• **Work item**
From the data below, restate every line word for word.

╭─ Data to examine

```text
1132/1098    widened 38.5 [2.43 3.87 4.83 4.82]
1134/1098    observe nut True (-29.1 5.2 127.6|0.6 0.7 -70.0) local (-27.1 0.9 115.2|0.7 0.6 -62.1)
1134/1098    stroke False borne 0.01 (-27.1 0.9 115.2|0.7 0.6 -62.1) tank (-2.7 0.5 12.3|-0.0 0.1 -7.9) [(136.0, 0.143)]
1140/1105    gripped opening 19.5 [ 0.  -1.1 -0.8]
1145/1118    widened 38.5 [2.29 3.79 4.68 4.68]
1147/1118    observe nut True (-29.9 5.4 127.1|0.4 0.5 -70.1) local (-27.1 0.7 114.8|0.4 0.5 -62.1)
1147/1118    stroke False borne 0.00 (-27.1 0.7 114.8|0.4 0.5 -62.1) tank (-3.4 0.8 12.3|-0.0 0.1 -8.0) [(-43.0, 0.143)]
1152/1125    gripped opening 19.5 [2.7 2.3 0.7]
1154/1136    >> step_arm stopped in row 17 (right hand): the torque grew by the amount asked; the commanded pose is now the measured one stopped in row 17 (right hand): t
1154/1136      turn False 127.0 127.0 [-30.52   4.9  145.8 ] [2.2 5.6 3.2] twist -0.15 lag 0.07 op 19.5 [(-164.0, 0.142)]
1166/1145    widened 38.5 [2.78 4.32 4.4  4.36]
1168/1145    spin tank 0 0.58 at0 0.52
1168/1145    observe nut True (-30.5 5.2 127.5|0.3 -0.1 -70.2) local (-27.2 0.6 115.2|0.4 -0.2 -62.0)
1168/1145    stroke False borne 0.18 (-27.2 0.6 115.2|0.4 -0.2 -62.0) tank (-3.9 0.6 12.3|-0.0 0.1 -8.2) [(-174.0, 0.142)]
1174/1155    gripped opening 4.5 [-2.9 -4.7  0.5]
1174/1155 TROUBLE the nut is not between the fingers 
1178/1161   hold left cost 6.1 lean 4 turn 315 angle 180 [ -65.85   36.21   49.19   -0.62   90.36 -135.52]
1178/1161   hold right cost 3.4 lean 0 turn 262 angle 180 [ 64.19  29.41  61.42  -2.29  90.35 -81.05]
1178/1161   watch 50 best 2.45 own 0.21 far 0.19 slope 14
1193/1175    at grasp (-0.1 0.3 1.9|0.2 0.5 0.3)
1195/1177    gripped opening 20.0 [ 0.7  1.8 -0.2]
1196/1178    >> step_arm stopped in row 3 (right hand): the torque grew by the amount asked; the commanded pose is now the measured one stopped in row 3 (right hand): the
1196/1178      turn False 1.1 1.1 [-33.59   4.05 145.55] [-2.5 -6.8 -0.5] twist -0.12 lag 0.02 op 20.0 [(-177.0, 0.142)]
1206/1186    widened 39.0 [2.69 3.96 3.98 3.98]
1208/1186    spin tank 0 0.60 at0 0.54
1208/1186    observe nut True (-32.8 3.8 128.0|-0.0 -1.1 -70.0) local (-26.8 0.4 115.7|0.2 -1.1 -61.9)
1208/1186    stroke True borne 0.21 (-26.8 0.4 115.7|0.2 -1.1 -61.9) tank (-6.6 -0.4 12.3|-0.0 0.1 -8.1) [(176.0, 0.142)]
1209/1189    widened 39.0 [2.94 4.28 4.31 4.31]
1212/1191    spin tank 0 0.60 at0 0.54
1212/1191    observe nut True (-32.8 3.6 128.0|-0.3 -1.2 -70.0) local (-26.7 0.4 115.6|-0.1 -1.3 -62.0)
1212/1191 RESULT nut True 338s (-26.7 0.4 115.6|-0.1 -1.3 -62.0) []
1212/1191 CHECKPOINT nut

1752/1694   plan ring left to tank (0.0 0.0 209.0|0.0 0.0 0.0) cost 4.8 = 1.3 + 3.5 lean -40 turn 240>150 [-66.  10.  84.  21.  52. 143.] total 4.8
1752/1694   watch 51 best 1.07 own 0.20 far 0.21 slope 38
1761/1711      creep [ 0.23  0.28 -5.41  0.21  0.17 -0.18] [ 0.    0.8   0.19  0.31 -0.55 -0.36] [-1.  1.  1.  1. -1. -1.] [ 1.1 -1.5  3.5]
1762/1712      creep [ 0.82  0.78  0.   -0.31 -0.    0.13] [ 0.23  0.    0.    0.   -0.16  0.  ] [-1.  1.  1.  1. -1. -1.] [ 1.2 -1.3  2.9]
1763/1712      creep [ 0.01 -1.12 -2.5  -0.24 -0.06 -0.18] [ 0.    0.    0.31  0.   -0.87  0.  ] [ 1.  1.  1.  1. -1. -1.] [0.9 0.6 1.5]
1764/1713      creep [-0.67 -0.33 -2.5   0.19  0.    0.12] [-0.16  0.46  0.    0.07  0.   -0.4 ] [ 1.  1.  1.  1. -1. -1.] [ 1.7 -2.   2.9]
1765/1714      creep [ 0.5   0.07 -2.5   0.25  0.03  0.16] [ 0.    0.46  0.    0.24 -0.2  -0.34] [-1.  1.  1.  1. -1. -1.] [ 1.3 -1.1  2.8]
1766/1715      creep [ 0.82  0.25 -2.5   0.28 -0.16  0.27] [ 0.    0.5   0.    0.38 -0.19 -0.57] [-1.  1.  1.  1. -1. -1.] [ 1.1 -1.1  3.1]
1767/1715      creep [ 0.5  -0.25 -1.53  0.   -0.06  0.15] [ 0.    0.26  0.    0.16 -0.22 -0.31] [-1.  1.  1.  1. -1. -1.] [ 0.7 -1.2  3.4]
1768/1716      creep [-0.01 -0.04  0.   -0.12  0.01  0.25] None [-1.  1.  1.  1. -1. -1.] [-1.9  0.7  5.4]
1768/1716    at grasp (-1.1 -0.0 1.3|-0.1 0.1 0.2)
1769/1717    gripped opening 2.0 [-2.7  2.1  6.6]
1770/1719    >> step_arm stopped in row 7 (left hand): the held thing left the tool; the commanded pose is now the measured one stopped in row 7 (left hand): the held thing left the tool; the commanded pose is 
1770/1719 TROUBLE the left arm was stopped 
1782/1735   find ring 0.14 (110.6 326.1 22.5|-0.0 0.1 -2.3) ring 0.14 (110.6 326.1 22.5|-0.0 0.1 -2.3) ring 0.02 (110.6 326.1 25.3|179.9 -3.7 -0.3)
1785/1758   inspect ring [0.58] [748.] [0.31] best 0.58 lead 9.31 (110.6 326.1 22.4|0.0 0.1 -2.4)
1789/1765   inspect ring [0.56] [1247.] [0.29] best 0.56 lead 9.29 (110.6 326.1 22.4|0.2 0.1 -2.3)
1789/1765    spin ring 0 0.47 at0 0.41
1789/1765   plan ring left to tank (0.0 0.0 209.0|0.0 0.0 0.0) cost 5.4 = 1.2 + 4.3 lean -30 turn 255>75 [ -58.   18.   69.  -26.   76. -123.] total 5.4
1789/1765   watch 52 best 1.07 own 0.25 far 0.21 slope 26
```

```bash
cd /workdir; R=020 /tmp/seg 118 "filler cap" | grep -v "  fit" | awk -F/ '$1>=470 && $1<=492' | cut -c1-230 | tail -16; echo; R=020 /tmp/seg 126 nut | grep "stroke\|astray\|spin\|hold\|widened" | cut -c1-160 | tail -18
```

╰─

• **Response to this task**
```text
1132/1098    widened 38.5 [2.43 3.87 4.83 4.82]
1134/1098    observe nut True (-29.1 5.2 127.6|0.6 0.7 -70.0) local (-27.1 0.9 115.2|0.7 0.6 -62.1)
1134/1098    stroke False borne 0.01 (-27.1 0.9 115.2|0.7 0.6 -62.1) tank (-2.7 0.5 12.3|-0.0 0.1 -7.9) [(136.0, 0.143)]
1140/1105    gripped opening 19.5 [ 0.  -1.1 -0.8]
1145/1118    widened 38.5 [2.29 3.79 4.68 4.68]
1147/1118    observe nut True (-29.9 5.4 127.1|0.4 0.5 -70.1) local (-27.1 0.7 114.8|0.4 0.5 -62.1)
1147/1118    stroke False borne 0.00 (-27.1 0.7 114.8|0.4 0.5 -62.1) tank (-3.4 0.8 12.3|-0.0 0.1 -8.0) [(-43.0, 0.143)]
1152/1125    gripped opening 19.5 [2.7 2.3 0.7]
1154/1136    >> step_arm stopped in row 17 (right hand): the torque grew by the amount asked; the commanded pose is now the measured one stopped in row 17 (right hand): t
1154/1136      turn False 127.0 127.0 [-30.52   4.9  145.8 ] [2.2 5.6 3.2] twist -0.15 lag 0.07 op 19.5 [(-164.0, 0.142)]
1166/1145    widened 38.5 [2.78 4.32 4.4  4.36]
1168/1145    spin tank 0 0.58 at0 0.52
1168/1145    observe nut True (-30.5 5.2 127.5|0.3 -0.1 -70.2) local (-27.2 0.6 115.2|0.4 -0.2 -62.0)
1168/1145    stroke False borne 0.18 (-27.2 0.6 115.2|0.4 -0.2 -62.0) tank (-3.9 0.6 12.3|-0.0 0.1 -8.2) [(-174.0, 0.142)]
1174/1155    gripped opening 4.5 [-2.9 -4.7  0.5]
1174/1155 TROUBLE the nut is not between the fingers 
1178/1161   hold left cost 6.1 lean 4 turn 315 angle 180 [ -65.85   36.21   49.19   -0.62   90.36 -135.52]
1178/1161   hold right cost 3.4 lean 0 turn 262 angle 180 [ 64.19  29.41  61.42  -2.29  90.35 -81.05]
1178/1161   watch 50 best 2.45 own 0.21 far 0.19 slope 14
1193/1175    at grasp (-0.1 0.3 1.9|0.2 0.5 0.3)
1195/1177    gripped opening 20.0 [ 0.7  1.8 -0.2]
1196/1178    >> step_arm stopped in row 3 (right hand): the torque grew by the amount asked; the commanded pose is now the measured one stopped in row 3 (right hand): the
1196/1178      turn False 1.1 1.1 [-33.59   4.05 145.55] [-2.5 -6.8 -0.5] twist -0.12 lag 0.02 op 20.0 [(-177.0, 0.142)]
1206/1186    widened 39.0 [2.69 3.96 3.98 3.98]
1208/1186    spin tank 0 0.60 at0 0.54
1208/1186    observe nut True (-32.8 3.8 128.0|-0.0 -1.1 -70.0) local (-26.8 0.4 115.7|0.2 -1.1 -61.9)
1208/1186    stroke True borne 0.21 (-26.8 0.4 115.7|0.2 -1.1 -61.9) tank (-6.6 -0.4 12.3|-0.0 0.1 -8.1) [(176.0, 0.142)]
1209/1189    widened 39.0 [2.94 4.28 4.31 4.31]
1212/1191    spin tank 0 0.60 at0 0.54
1212/1191    observe nut True (-32.8 3.6 128.0|-0.3 -1.2 -70.0) local (-26.7 0.4 115.6|-0.1 -1.3 -62.0)
1212/1191 RESULT nut True 338s (-26.7 0.4 115.6|-0.1 -1.3 -62.0) []
1212/1191 CHECKPOINT nut

1752/1694   plan ring left to tank (0.0 0.0 209.0|0.0 0.0 0.0) cost 4.8 = 1.3 + 3.5 lean -40 turn 240>150 [-66.  10.  84.  21.  52. 143.] total 4.8
1752/1694   watch 51 best 1.07 own 0.20 far 0.21 slope 38
1761/1711      creep [ 0.23  0.28 -5.41  0.21  0.17 -0.18] [ 0.    0.8   0.19  0.31 -0.55 -0.36] [-1.  1.  1.  1. -1. -1.] [ 1.1 -1.5  3.5]
1762/1712      creep [ 0.82  0.78  0.   -0.31 -0.    0.13] [ 0.23  0.    0.    0.   -0.16  0.  ] [-1.  1.  1.  1. -1. -1.] [ 1.2 -1.3  2.9]
1763/1712      creep [ 0.01 -1.12 -2.5  -0.24 -0.06 -0.18] [ 0.    0.    0.31  0.   -0.87  0.  ] [ 1.  1.  1.  1. -1. -1.] [0.9 0.6 1.5]
1764/1713      creep [-0.67 -0.33 -2.5   0.19  0.    0.12] [-0.16  0.46  0.    0.07  0.   -0.4 ] [ 1.  1.  1.  1. -1. -1.] [ 1.7 -2.   2.9]
1765/1714      creep [ 0.5   0.07 -2.5   0.25  0.03  0.16] [ 0.    0.46  0.    0.24 -0.2  -0.34] [-1.  1.  1.  1. -1. -1.] [ 1.3 -1.1  2.8]
1766/1715      creep [ 0.82  0.25 -2.5   0.28 -0.16  0.27] [ 0.    0.5   0.    0.38 -0.19 -0.57] [-1.  1.  1.  1. -1. -1.] [ 1.1 -1.1  3.1]
1767/1715      creep [ 0.5  -0.25 -1.53  0.   -0.06  0.15] [ 0.    0.26  0.    0.16 -0.22 -0.31] [-1.  1.  1.  1. -1. -1.] [ 0.7 -1.2  3.4]
1768/1716      creep [-0.01 -0.04  0.   -0.12  0.01  0.25] None [-1.  1.  1.  1. -1. -1.] [-1.9  0.7  5.4]
1768/1716    at grasp (-1.1 -0.0 1.3|-0.1 0.1 0.2)
1769/1717    gripped opening 2.0 [-2.7  2.1  6.6]
1770/1719    >> step_arm stopped in row 7 (left hand): the held thing left the tool; the commanded pose is now the measured one stopped in row 7 (left hand): the held thing left the tool; the commanded pose is 
1770/1719 TROUBLE the left arm was stopped 
1782/1735   find ring 0.14 (110.6 326.1 22.5|-0.0 0.1 -2.3) ring 0.14 (110.6 326.1 22.5|-0.0 0.1 -2.3) ring 0.02 (110.6 326.1 25.3|179.9 -3.7 -0.3)
1785/1758   inspect ring [0.58] [748.] [0.31] best 0.58 lead 9.31 (110.6 326.1 22.4|0.0 0.1 -2.4)
1789/1765   inspect ring [0.56] [1247.] [0.29] best 0.56 lead 9.29 (110.6 326.1 22.4|0.2 0.1 -2.3)
1789/1765    spin ring 0 0.47 at0 0.41
1789/1765   plan ring left to tank (0.0 0.0 209.0|0.0 0.0 0.0) cost 5.4 = 1.2 + 4.3 lean -30 turn 255>75 [ -58.   18.   69.  -26.   76. -123.] total 5.4
1789/1765   watch 52 best 1.07 own 0.25 far 0.21 slope 26
```

```bash
cd /workdir; R=020 /tmp/seg 118 "filler cap" | grep -v "  fit" | awk -F/ '$1>=470 && $1<=492' | cut -c1-230 | tail -16; echo; R=020 /tmp/seg 126 nut | grep "stroke\|astray\|spin\|hold\|widened" | cut -c1-160 | tail -18
```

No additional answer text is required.